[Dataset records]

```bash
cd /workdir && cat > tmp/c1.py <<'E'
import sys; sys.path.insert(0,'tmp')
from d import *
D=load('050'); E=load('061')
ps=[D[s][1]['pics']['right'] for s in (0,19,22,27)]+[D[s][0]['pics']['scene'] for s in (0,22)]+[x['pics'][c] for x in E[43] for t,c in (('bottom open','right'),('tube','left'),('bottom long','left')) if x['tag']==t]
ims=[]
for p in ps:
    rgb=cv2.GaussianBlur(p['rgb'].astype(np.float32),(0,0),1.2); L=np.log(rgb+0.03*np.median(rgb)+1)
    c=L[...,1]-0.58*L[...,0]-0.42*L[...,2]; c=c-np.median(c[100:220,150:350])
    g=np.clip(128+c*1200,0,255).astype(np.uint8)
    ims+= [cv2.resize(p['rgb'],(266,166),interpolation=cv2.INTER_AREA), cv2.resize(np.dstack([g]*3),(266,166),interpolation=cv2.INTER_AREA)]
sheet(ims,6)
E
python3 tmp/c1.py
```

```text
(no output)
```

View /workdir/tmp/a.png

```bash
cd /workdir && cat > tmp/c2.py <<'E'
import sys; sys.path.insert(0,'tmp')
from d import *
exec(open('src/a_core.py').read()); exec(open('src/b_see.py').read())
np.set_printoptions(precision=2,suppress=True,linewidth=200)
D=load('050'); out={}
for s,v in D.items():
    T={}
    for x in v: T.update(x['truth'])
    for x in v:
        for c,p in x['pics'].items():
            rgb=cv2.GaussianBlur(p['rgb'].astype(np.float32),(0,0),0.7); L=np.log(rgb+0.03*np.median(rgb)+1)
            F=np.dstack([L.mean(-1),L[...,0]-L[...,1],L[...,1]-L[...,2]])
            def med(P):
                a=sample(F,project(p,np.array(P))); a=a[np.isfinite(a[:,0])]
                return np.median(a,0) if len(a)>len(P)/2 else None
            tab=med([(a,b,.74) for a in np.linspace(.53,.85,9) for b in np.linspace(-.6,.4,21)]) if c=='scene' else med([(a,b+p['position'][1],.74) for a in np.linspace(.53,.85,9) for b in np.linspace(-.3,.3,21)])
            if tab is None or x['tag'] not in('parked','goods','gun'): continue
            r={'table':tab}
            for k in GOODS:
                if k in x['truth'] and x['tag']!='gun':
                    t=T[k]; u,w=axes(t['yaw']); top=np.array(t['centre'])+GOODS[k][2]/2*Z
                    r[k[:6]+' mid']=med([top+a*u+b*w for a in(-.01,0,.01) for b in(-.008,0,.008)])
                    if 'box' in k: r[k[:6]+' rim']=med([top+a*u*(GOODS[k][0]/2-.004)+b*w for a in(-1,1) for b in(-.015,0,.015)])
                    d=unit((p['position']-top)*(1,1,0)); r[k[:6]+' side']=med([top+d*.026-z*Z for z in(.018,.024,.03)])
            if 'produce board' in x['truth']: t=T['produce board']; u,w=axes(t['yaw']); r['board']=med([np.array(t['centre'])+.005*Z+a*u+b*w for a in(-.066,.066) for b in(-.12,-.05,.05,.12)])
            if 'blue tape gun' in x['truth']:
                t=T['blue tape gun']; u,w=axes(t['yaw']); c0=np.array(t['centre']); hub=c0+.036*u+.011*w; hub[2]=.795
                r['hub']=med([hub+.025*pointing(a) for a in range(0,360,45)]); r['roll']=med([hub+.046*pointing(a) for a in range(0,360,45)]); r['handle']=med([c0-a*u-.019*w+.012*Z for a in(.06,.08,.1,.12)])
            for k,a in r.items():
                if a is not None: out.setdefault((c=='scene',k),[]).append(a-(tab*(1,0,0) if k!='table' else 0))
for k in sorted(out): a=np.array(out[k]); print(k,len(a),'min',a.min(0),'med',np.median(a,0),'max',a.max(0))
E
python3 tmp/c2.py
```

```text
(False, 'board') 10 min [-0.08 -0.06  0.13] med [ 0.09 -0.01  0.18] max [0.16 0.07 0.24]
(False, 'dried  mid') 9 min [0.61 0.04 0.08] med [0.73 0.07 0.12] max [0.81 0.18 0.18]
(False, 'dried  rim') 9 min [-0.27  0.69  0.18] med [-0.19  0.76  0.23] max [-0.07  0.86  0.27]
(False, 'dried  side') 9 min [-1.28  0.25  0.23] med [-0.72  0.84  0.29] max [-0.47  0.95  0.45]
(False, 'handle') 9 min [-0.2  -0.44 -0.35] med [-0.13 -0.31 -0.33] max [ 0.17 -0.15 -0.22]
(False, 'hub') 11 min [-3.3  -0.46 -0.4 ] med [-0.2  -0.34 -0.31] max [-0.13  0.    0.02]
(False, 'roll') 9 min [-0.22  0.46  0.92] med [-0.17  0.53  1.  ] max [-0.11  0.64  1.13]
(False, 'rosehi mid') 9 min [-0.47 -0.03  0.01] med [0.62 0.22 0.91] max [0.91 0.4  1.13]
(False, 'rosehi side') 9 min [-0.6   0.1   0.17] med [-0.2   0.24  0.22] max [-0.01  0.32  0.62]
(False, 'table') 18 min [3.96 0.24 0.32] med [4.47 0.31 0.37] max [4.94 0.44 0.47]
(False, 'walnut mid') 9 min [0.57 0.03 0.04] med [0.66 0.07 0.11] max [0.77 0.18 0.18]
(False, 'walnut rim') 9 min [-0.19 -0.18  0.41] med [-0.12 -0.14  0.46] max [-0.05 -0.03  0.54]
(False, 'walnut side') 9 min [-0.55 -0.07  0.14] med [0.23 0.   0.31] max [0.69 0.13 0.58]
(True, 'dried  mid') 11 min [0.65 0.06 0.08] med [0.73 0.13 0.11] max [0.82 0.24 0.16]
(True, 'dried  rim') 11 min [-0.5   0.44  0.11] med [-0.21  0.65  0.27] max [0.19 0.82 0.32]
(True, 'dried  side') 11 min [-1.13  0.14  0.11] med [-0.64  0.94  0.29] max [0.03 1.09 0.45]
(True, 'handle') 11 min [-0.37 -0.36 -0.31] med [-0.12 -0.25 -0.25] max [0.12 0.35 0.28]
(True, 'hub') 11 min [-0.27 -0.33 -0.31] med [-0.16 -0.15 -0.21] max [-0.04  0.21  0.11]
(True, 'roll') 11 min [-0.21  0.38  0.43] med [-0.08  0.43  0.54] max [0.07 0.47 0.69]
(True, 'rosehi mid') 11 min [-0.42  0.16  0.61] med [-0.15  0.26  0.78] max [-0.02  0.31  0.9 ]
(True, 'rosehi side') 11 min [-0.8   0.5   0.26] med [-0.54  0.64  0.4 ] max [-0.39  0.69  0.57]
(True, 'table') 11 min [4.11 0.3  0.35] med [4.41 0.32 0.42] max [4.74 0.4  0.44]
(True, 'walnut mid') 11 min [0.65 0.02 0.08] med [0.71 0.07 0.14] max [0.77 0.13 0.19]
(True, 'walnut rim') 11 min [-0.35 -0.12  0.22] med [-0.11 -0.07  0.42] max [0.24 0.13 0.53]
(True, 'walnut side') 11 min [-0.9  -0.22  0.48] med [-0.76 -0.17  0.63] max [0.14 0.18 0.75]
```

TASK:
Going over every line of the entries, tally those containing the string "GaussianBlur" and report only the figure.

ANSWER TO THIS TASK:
2